World renowned epidemiologist and reproductive biologist David Barker visited Queen’s University this week to give two lectures on his pioneering work that has spurred a paradigm shift in understandings of the etiology of disease. Thanks to my supervisor Dr. Myra Hird and Dr. Anne Croy in Anatomy and Cell Biology, I was given the incredible opportunity and privilege to have a 10 minute audience with Dr. Barker during his visit to the department. I took that opportunity to argue that his work demands that we undertake transdisciplinary research, and emphasized the kinds of contributions sociologists could make to his projects.

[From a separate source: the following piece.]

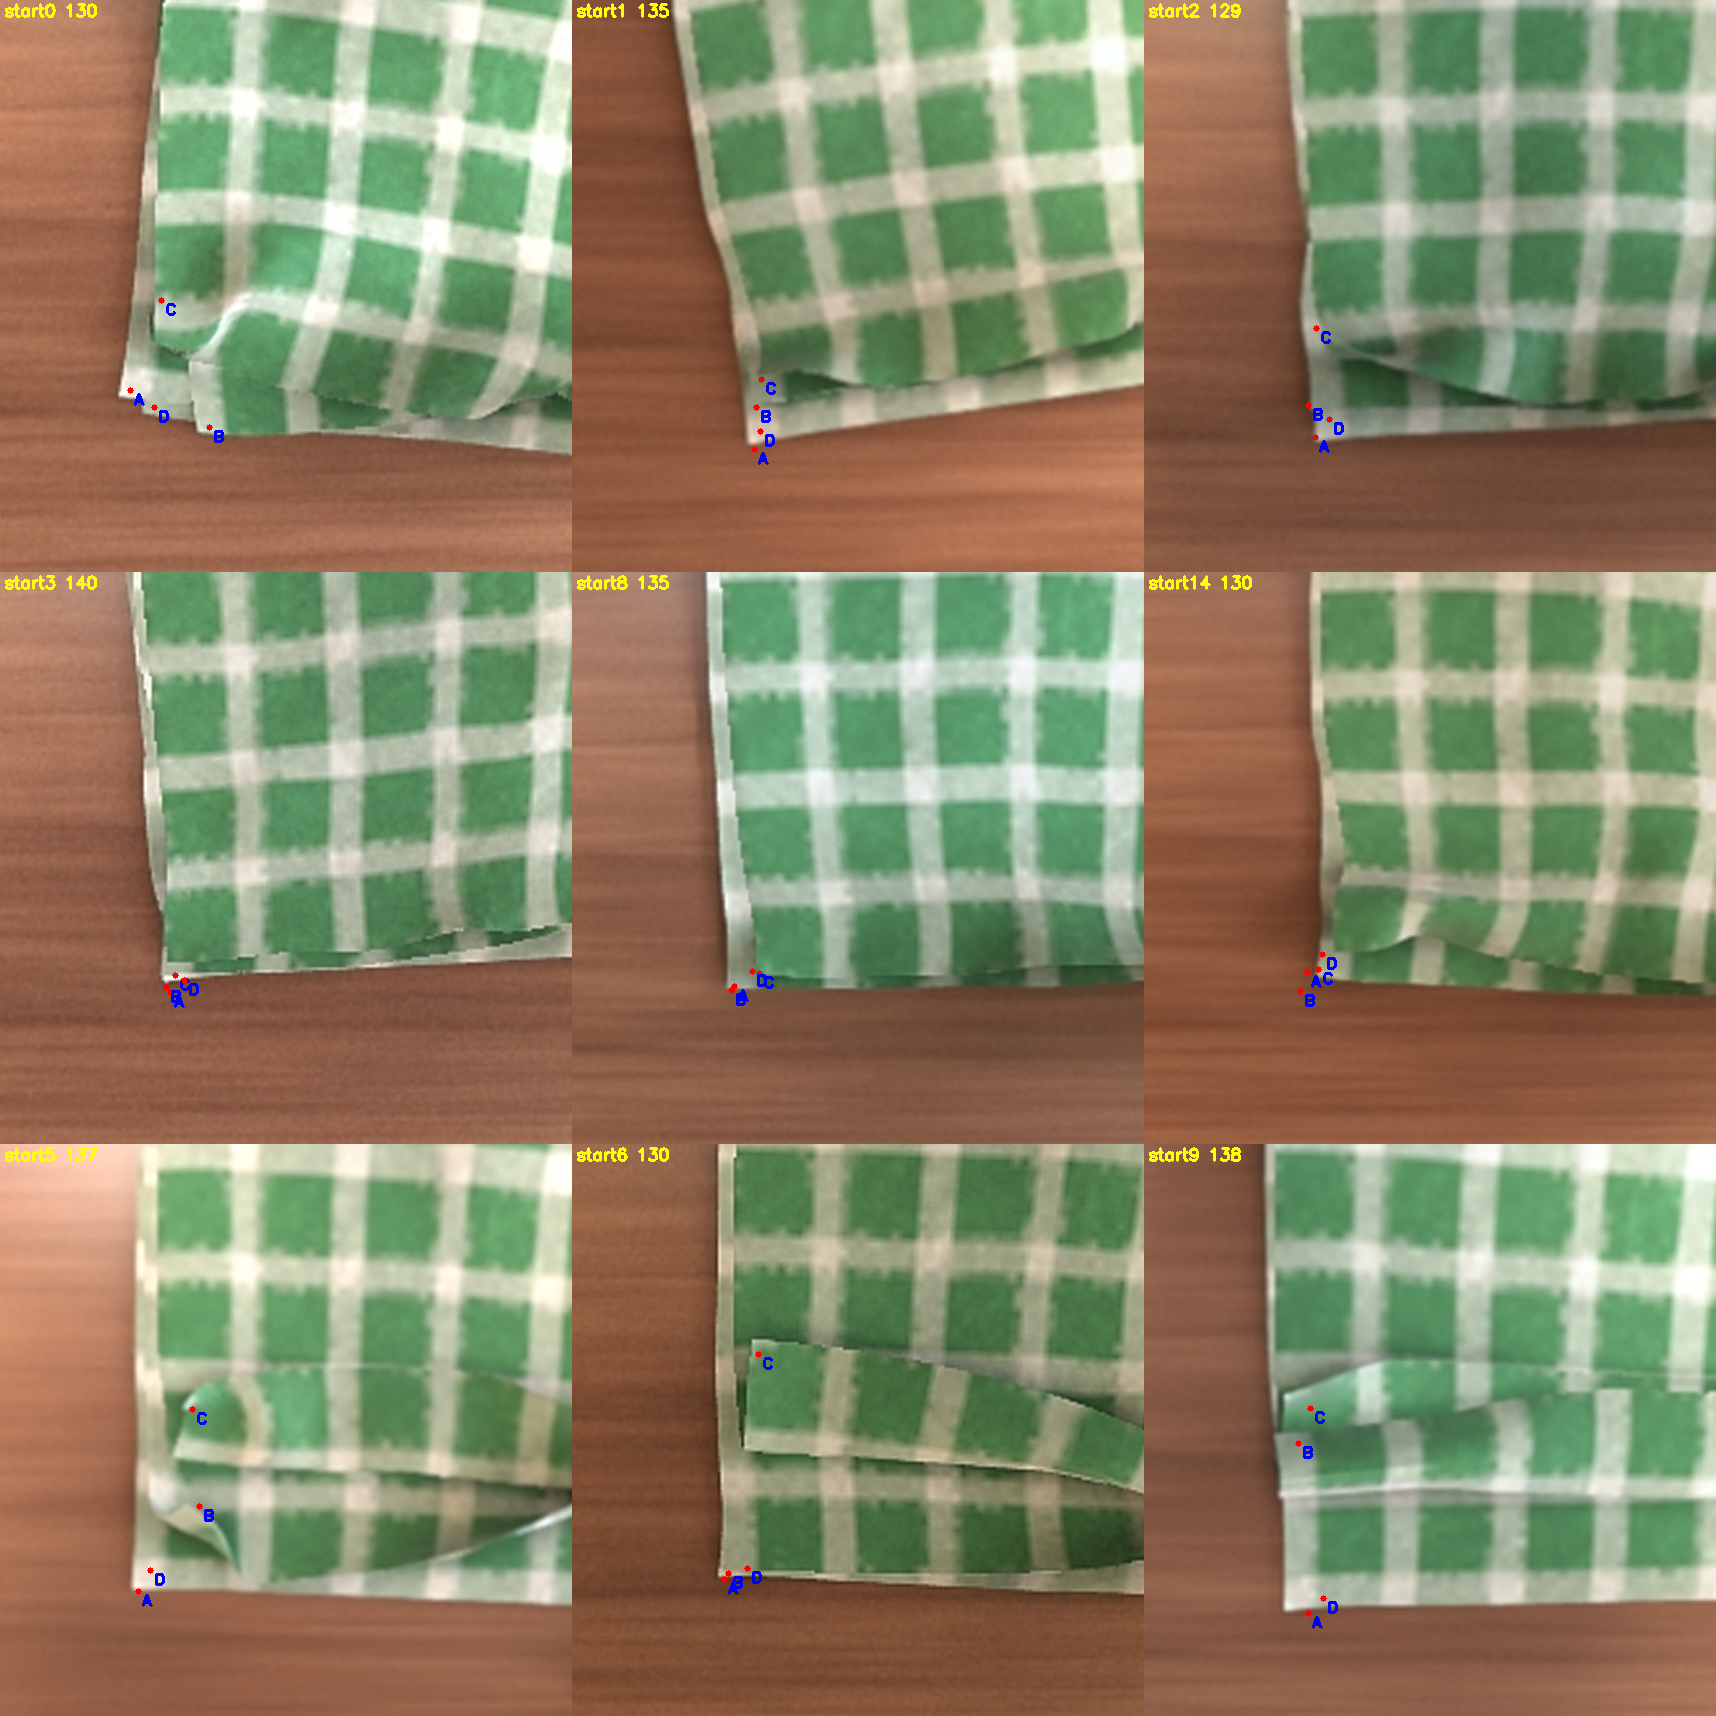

In his 500 or so academic publications, Barker has advanced what has come to be known as the “Barker hypothesis,” or the developmental origins of adult disease. According to his theory, conditions in the maternal womb have a programming effect on fetal physiology, a phenomenon called fetal programming. Much of Barker’s work has focused on the effect of maternal nutrition on fetal programming. It has been found that if a fetus is deprived of adequate nutrient supply in the womb, it will be irrevocably “programmed,” predisposing it to a whole host of diseases: cardiovascular disease, obesity, diabetes and cancer to name a few. Thus Barker emphasizes developmental plasticity, the malleable quality of life in development, as important to the etiology of disease. Barker has further shown that there is a significant generational aspect to disease, profoundly challenging today’s “lifestyle” discourse. Using data from the Helsinki cohort (a group of people born between 1934 and 1944 in Helsinki, about whom a rich amount of data was collected including their mother’s height, weight, age, parity; the weight and shape of the placenta; antenatal follow-up data; and socioeconomic status), Barker has shown that a woman’s lifelong nutrition significantly impacts her children’s risk of disease. Thus Barker’s talk was entitled “Your Mother’s Mother: The Key to your Health.”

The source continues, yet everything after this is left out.